REFLECTIONS ON FILM CULTURE

Daily | Toronto 2014 | Takashi Miike’s OVER YOUR DEAD BODY

'Over Your Dead Body'

‘Over Your Dead Body’

“There are those who wish the old, anarchic [Takashi] Miike would make a return while others are more than happy to see him grow into something more mature,” writes Twitch‘s Todd Brown. “Over Your Dead Body fuses both sides of the director into an immensely satisfying whole in a way none of his previous work has even attempted. Ichikawa Ebizo (leading man of Miike’s Hara Kiri) and Shibasaki Ko (Battle Royale, 47 Ronin) anchor the cast as Kosuke and Miyuki, a pair of actors—lovers both on stage and off—in preparation for a massive live stage production of classic ghost tale Yotsuya Kaidan. The play is a sordid affair, a tale of betrayal and lust and murder and vengeance and as the cast make their way through rehearsals it becomes increasingly clear that these are more than just characters, that the events of the play are being reflected in the actual lives of the players as well, that perhaps the actors are a little too similar to the characters they are playing.”

With Miike, “you never know what to expect going in, and often what to expect as the film unfurls,” writes Notebook editor Daniel Kasman. “That the play itself, featuring the blank-faced and dispassionate man and his archetypal, self-deprecating, masochistic wife, is unpleasant to watch, and that its currents of jealousy and misanthropy feed back to the ‘outside world’—or perhaps the world back into the play, and into its history—make watching Over Your Dead Body nearly as unpleasant as the play. The distinction is purposefully blurred, as ambiguous as the terms are of reality and psychology are, and as repulsive as the actor-samurai’s character is. Indeed, the ultimate takeaway from this cloistered, sharply photographed variation of the Japanese tradition of moral ghost stories is the convergence of the figure of the feudal samurai and the diva-actor.”

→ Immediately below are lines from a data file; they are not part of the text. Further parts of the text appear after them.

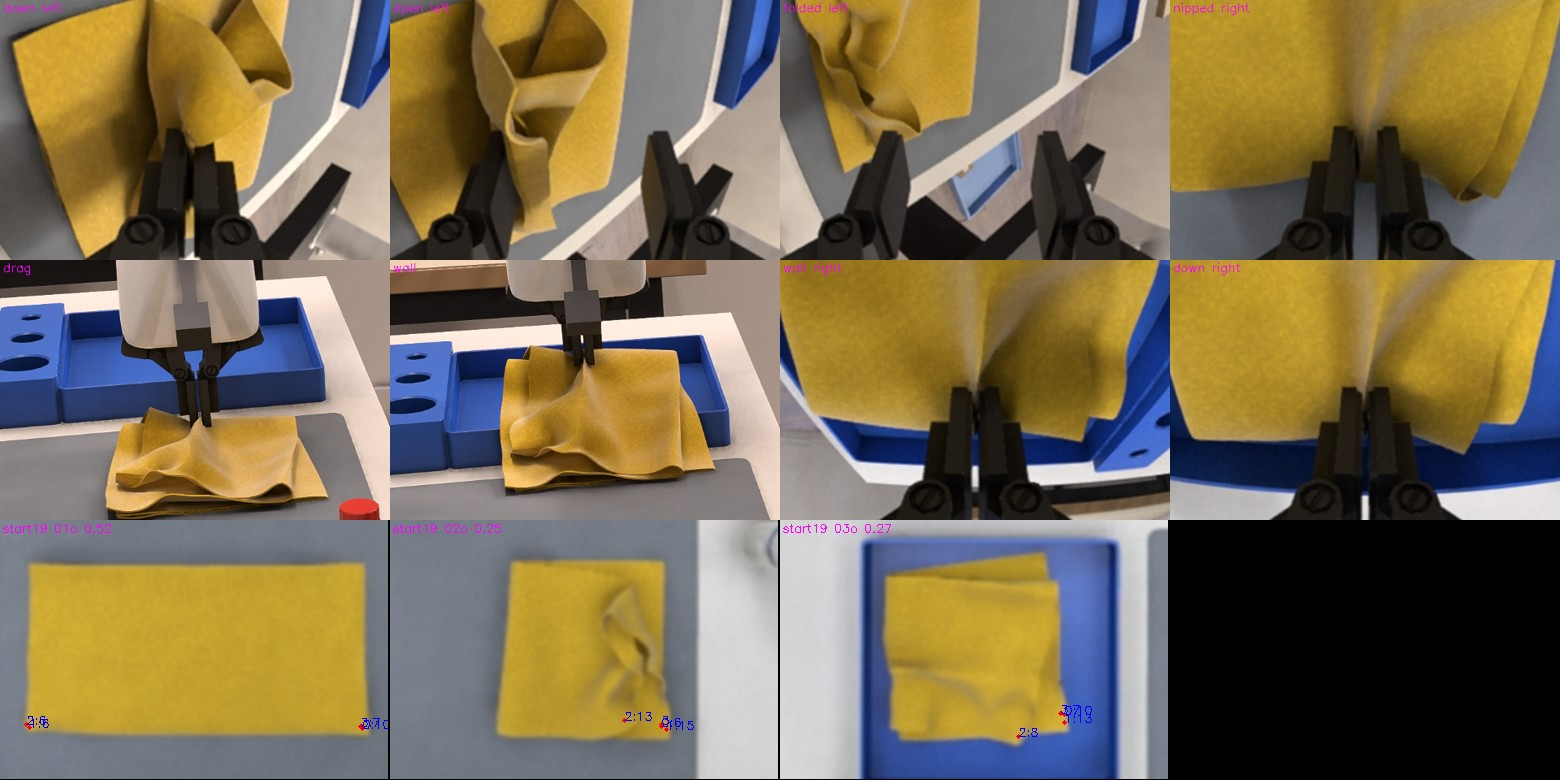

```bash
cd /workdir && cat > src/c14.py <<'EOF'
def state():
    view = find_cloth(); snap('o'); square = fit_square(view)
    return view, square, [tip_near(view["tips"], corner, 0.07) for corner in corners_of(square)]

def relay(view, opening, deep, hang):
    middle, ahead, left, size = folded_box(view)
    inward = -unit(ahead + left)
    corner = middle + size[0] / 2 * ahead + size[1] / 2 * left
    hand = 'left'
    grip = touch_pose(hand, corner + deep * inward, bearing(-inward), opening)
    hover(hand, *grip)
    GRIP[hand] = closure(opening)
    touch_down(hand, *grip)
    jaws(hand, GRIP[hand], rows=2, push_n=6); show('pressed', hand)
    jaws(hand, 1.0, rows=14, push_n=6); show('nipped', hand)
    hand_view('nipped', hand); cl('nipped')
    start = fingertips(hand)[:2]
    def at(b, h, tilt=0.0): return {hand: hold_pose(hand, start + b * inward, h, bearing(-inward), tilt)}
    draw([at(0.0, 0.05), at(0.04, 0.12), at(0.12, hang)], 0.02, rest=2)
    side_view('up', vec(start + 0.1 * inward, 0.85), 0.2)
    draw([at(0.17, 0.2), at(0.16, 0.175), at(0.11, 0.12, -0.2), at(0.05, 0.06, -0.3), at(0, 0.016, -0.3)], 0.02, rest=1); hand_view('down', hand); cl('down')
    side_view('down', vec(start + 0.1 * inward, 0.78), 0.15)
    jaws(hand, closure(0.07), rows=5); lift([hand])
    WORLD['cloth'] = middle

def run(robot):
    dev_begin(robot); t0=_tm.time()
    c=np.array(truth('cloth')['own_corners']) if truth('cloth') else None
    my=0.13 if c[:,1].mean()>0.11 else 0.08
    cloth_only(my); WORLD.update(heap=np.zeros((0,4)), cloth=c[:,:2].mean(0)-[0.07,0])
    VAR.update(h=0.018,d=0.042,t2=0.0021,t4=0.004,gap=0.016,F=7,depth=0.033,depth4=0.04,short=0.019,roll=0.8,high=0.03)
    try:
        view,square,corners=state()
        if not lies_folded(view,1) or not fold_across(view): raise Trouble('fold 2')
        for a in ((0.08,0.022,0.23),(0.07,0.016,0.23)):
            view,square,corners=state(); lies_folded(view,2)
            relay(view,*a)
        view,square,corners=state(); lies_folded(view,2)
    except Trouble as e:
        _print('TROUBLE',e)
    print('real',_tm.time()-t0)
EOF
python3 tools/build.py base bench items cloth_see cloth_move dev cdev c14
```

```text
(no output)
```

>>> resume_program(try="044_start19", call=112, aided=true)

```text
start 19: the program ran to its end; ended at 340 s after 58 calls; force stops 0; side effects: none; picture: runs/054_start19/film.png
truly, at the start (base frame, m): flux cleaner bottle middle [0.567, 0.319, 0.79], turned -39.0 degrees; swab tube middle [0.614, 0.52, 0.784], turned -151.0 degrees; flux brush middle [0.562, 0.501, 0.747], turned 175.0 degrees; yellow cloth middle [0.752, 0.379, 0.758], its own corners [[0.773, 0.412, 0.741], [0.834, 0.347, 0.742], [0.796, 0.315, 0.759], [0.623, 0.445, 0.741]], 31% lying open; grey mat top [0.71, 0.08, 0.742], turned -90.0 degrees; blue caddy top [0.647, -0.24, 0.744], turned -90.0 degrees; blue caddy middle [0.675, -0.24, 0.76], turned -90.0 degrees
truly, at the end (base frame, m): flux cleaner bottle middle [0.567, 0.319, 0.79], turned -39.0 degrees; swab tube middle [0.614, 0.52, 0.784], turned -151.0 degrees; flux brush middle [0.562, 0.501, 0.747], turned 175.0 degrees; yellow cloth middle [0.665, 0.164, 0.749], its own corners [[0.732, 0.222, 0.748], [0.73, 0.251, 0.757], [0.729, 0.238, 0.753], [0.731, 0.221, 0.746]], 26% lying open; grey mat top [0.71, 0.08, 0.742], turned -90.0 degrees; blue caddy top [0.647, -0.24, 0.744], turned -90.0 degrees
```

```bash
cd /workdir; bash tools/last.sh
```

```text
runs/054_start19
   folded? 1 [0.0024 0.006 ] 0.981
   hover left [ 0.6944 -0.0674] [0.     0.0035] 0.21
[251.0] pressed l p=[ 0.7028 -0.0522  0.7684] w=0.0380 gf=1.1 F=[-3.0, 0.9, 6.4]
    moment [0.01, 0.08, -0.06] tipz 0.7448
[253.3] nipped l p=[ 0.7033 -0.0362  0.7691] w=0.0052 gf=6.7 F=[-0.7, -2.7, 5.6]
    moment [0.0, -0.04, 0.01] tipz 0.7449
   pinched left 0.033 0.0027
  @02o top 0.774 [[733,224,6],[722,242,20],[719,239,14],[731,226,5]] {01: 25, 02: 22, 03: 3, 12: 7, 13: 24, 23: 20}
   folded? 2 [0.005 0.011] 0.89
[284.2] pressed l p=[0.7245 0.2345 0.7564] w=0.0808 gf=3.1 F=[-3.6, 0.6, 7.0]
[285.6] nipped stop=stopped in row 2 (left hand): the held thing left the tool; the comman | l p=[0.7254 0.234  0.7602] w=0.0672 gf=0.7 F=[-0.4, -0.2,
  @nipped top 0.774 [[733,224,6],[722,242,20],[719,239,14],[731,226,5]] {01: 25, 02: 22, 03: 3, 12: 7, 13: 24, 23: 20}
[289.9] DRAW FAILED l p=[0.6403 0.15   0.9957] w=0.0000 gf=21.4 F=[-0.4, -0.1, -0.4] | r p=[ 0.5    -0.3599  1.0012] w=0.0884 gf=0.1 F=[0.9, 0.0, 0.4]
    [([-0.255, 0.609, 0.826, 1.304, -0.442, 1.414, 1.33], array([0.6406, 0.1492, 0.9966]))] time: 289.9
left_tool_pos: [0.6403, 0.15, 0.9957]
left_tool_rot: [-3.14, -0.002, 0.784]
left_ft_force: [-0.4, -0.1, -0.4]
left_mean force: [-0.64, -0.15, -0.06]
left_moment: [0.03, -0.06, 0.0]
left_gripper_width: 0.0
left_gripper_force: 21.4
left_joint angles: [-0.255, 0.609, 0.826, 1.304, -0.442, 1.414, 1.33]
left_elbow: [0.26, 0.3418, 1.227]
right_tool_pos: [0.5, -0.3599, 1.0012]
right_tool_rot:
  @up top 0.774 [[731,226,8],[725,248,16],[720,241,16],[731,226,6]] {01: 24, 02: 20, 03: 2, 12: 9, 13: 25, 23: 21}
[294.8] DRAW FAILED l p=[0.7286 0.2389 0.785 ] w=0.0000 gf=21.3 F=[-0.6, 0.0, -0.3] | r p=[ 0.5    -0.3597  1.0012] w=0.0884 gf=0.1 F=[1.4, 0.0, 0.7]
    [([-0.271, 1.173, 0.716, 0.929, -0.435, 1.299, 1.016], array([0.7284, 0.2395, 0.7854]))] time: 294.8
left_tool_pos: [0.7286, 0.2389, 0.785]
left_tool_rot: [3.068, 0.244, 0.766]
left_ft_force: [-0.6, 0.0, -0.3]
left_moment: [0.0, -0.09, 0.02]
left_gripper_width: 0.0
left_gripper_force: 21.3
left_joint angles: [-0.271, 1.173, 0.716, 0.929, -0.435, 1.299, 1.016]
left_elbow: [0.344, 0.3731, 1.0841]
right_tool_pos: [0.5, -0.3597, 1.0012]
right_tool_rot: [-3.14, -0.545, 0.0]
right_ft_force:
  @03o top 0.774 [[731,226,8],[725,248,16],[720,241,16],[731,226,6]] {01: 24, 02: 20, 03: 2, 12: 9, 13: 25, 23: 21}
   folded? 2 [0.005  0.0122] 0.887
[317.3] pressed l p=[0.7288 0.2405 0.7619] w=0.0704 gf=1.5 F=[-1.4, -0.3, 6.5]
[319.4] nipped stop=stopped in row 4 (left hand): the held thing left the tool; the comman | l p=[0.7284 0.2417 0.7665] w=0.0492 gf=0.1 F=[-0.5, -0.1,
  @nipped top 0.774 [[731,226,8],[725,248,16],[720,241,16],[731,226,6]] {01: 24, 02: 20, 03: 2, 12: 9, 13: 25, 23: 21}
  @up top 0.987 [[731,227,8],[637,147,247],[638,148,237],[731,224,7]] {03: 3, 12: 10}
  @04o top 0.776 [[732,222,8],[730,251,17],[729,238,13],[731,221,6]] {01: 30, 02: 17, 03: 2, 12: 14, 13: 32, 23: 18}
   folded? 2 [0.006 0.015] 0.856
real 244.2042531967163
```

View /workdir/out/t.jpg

At Indiewire, John Anderson give Over Your Dead Body a C, though he does grant that the “play itself moves from the theater into a wider world that is often quite lovely, and photographed spectacularly; the stage itself rotates, and that device provides much of the visual interest in the film, which moves back and forth between eras and settings with considerable grace, and grace notes that don’t always make total sense.”

For the AV Club‘s A.A. Dowd, this film “is dull right up until the point that it becomes completely, characteristically bonkers, with Miike trotting out some of his trademark obscene violence. I’d call it a fan-only affair, but even fans will probably be bored, at least until the bloodbath starts in earnest.”

“There’s a dull, diagrammed feeling to Over Your Dead Body, which seems to have originated from an idea that the helmer had already lost interest in by the time of filming,” agrees Variety‘s Dennis Harvey.

Update, 9/15: “Much less weird than some of Miike’s outings, it does eventually turn bloody (and briefly disturbing) but may underwhelm fans accustomed to fare like Ichi the Killer,” writes John DeFore in the Hollywood Reporter.